Schools were open; joggers and cyclists could be spotted along the highways.
The only visible signs of unrest were the fires.

The air in and around the Gaza Strip hung thick with smoke throughout the day. Inside the coastal enclave, inky black plumes emanated from massive piles of burning tires.
Across the border in Israel, vast swaths of farmland were set ablaze by the so-called “terror kites” from Gaza.
Nearly every yellow wheat field in the Gaza periphery is marred by black splotches of scorched earth.

When the final tally comes in, Monday’s protest will likely be found to be the largest in the past seven weeks, edging out the 41,000 from March 30. However, it was far smaller than Hamas, and the Israel Defense Forces, had anticipated. In the days leading up to the riots, upwards of 100,000 people were expected to participate.
Manelis also cited this lack of turnout as proof that Hamas had failed.
Hamas leaders made every effort to bring out as many people as possible — except for themselves. Hamas chief Ismail Haniyeh and the head of Hamas in Gaza Yahya Sinwar were notably absent from Monday’s protests.
But schools in the Strip were closed. Fishermen were prohibited from working. Buses were chartered to bring people to the protests. The Gaza-ruling terrorist group even offered to pay people for attending — $100 per family, according to the IDF.

The terror group has also been ratcheting up tensions in the Strip in what Israel believes to be an attempt to make Gaza residents even more desperate and angry. The amount of electricity, which was always scant, was further reduced as Hamas shuttered the Strip’s power plant over a dispute with Mahmoud Abbas’s Palestinian Authority.

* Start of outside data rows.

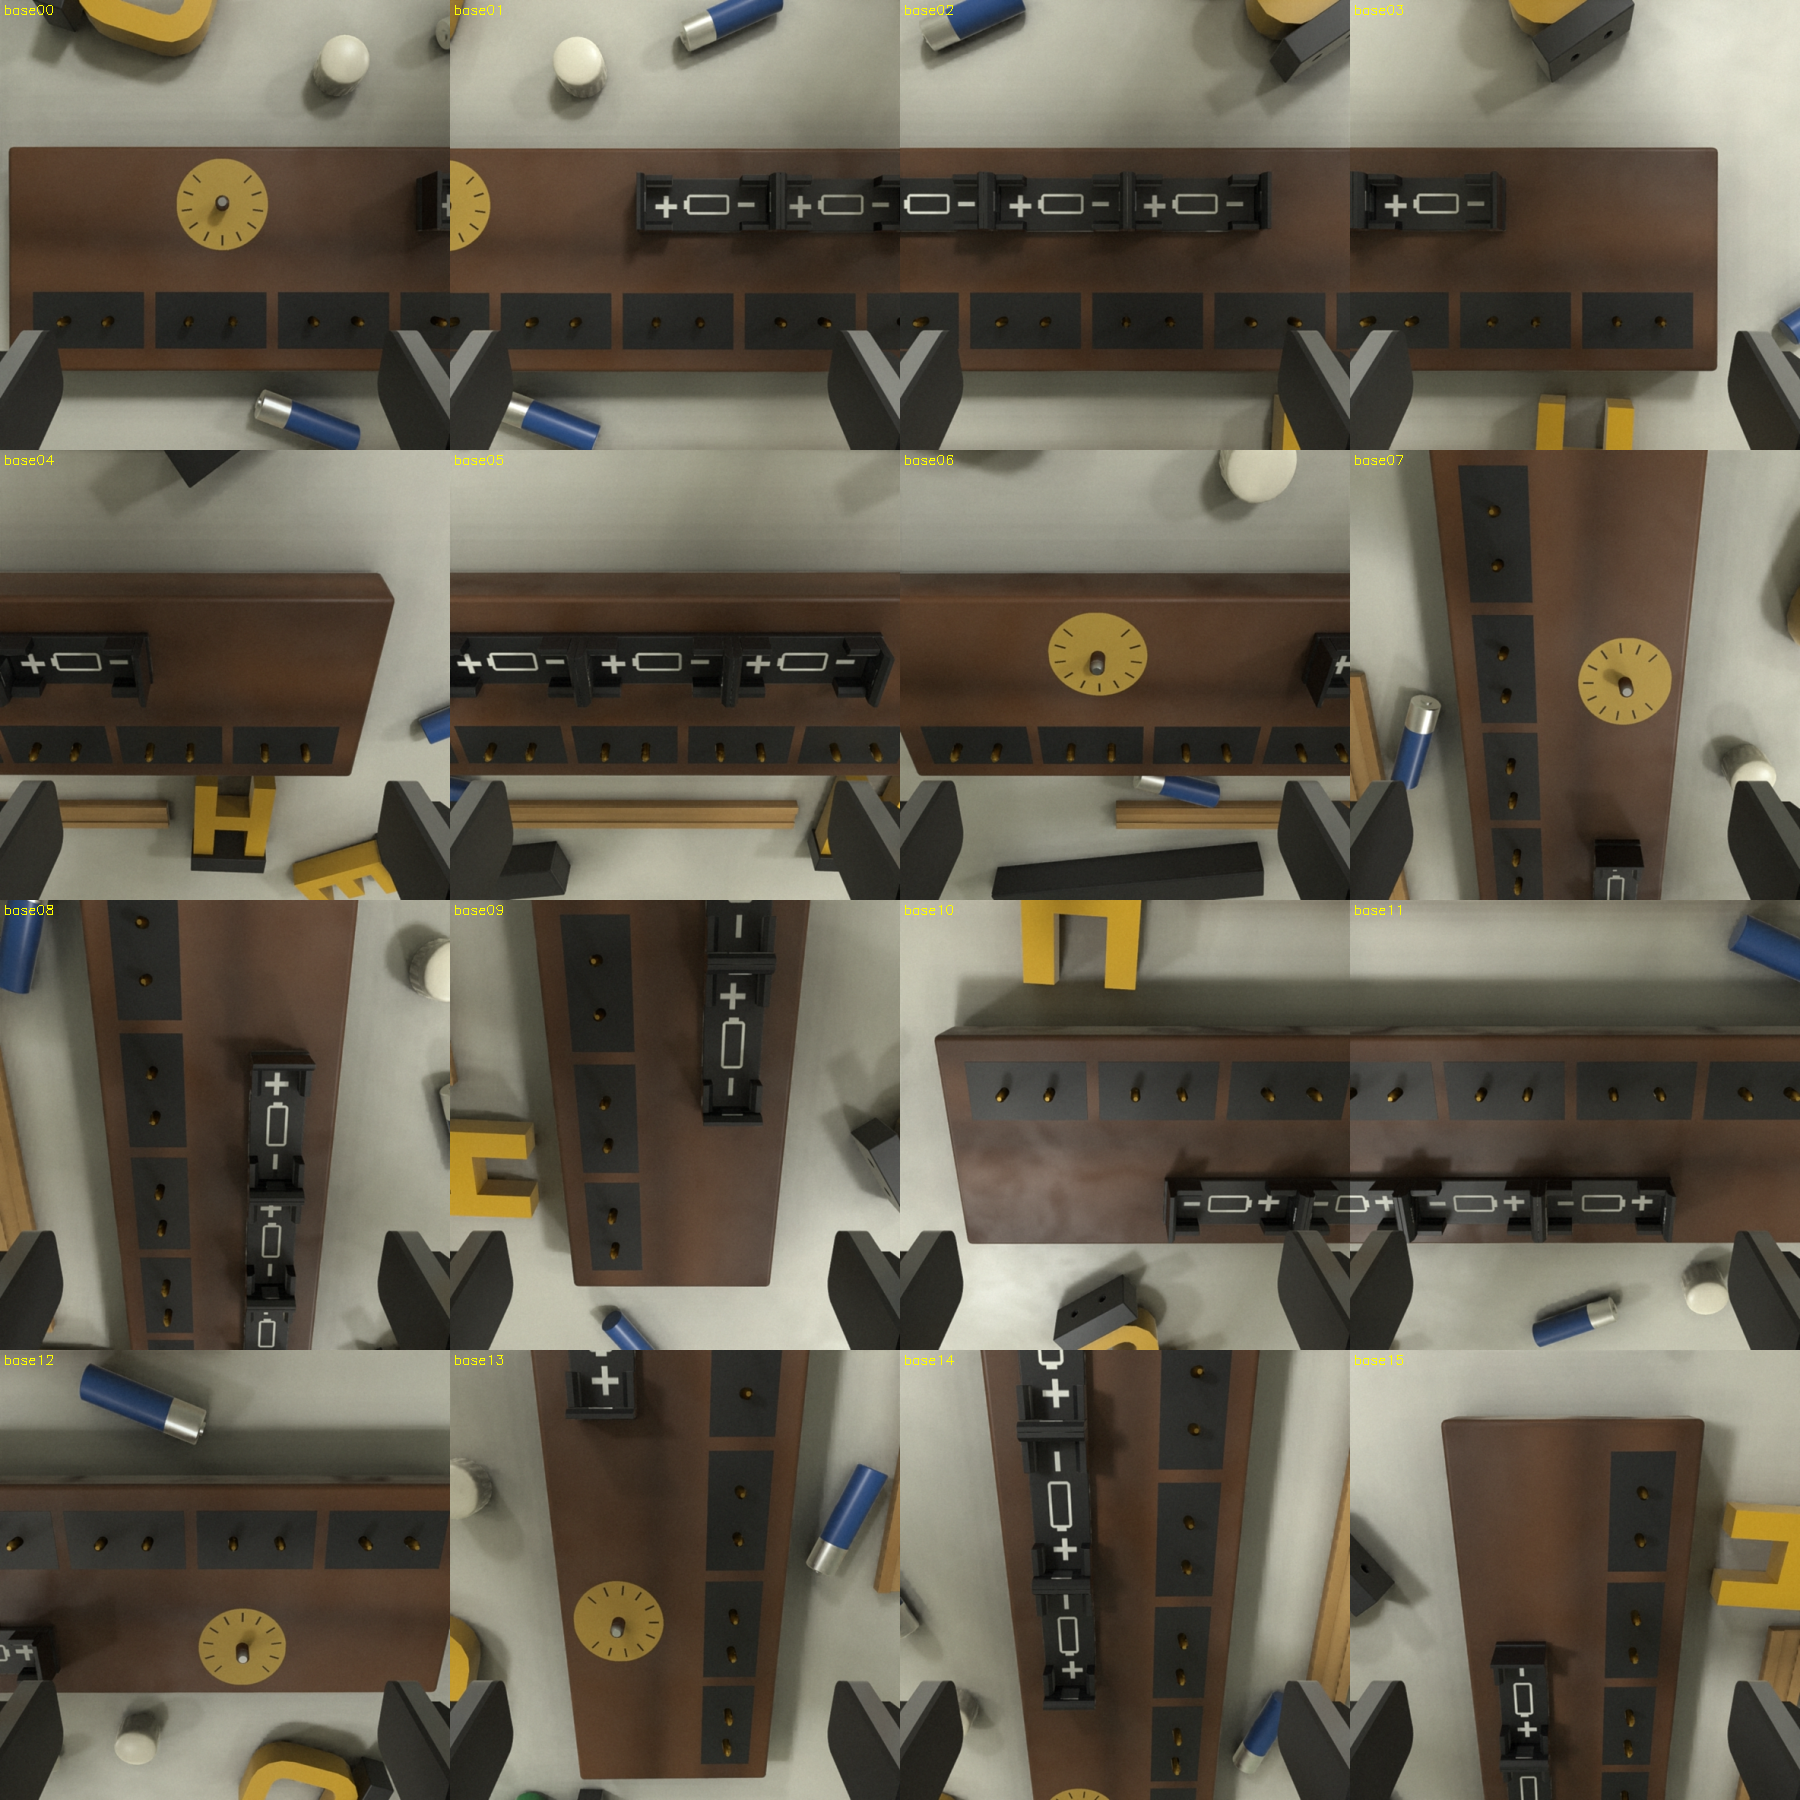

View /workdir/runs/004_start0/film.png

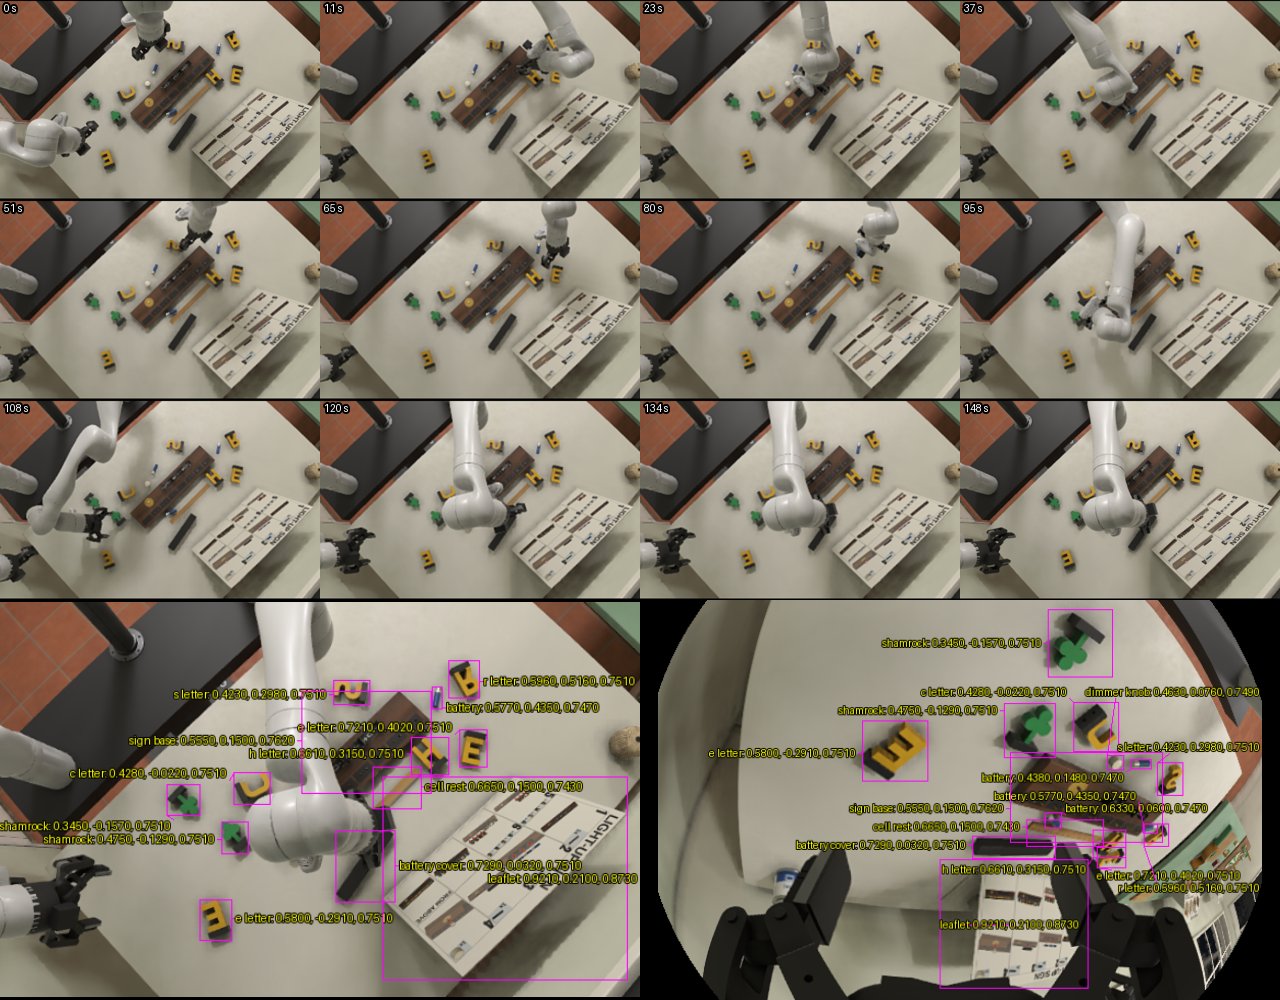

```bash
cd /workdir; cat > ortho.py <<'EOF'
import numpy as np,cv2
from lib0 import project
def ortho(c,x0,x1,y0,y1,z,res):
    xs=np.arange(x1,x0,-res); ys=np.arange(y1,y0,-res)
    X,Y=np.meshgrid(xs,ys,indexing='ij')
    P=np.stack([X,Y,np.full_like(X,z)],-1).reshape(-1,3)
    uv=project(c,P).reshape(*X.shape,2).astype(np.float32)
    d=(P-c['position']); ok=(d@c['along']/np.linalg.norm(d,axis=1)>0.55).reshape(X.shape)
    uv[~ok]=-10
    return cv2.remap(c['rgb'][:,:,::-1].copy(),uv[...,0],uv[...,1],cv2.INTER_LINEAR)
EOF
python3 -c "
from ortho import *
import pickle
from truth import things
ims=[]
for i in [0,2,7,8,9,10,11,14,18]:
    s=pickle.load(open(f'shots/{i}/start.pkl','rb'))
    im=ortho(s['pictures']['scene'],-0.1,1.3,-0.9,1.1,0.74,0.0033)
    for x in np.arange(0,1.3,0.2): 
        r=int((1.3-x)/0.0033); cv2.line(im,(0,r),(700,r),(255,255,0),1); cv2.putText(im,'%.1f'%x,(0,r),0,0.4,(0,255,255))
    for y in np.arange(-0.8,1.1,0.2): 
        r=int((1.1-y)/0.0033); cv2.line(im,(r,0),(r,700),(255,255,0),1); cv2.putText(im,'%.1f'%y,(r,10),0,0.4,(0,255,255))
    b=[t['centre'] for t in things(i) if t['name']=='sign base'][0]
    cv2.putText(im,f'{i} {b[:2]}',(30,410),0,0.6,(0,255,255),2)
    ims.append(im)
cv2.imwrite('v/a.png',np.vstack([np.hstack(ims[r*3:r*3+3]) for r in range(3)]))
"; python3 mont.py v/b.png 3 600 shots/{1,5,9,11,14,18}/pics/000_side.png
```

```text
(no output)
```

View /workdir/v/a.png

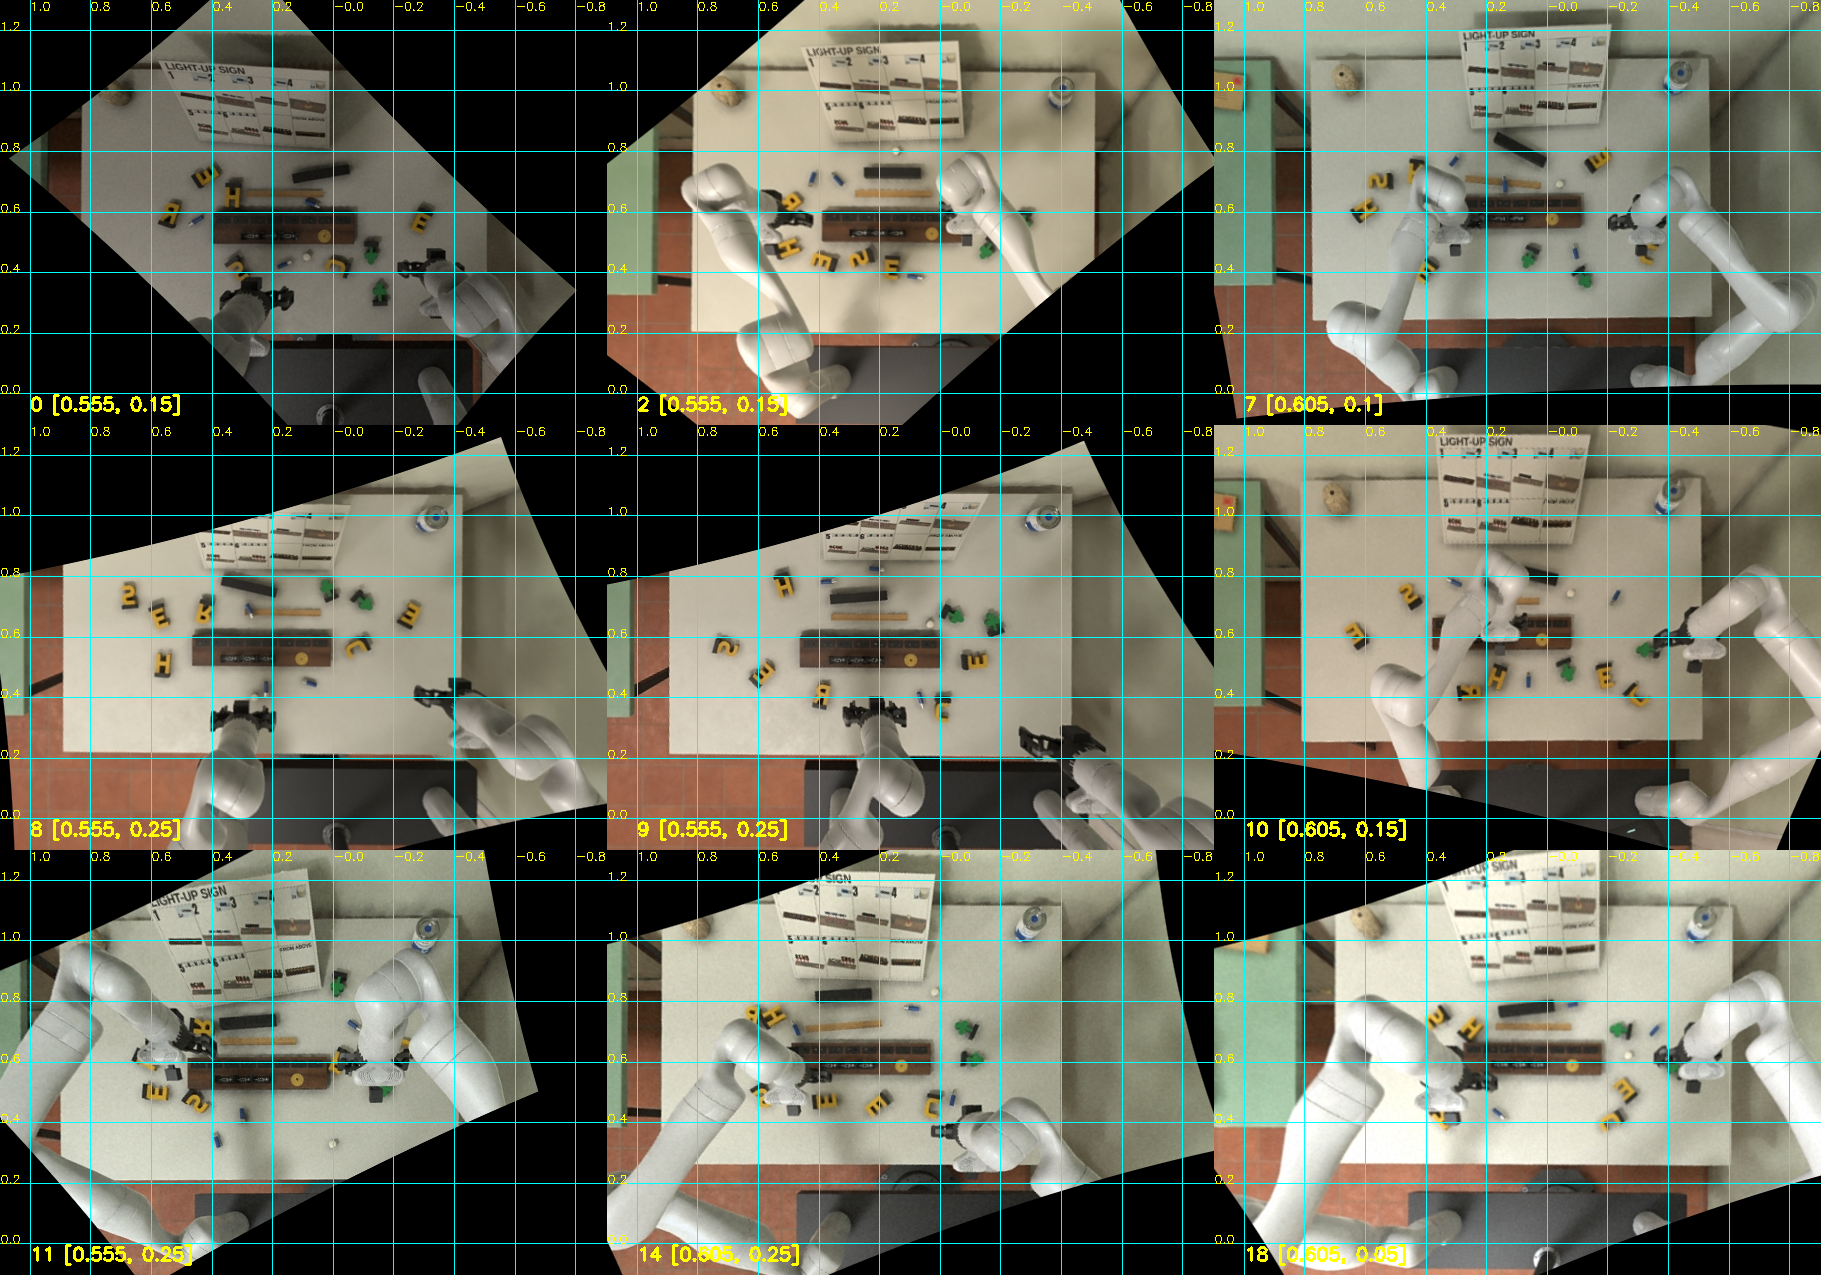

Israeli military officials also believe that Hamas ordered rioters to destroy key parts of the Kerem Shalom Crossing into Gaza last Friday, including the Strip’s only fuel pipelines.
But those efforts ultimately appeared to be of little avail.
Winners, losers
In the short term, both Israel and Hamas can claim success of sorts on the Gaza Strip’s bloodiest day in nearly four years.
The IDF defended the border, but at no small cost for its image, and Hamas attracted international attention for Gaza and international condemnation for Israel, at a terrible cost for the people it is supposed to be governing.
The longer term implications of Monday’s clashes are far less clear.
Israel will be asked to justify its use of live fire against what much of the world considers to be unarmed civilian protesters.
Hamas, meanwhile, will have to continue governing the restive Gaza Strip, which is rapidly spiraling into a full-blown humanitarian crisis, and hope that it can maintain its control over a population it is pushing to the brink.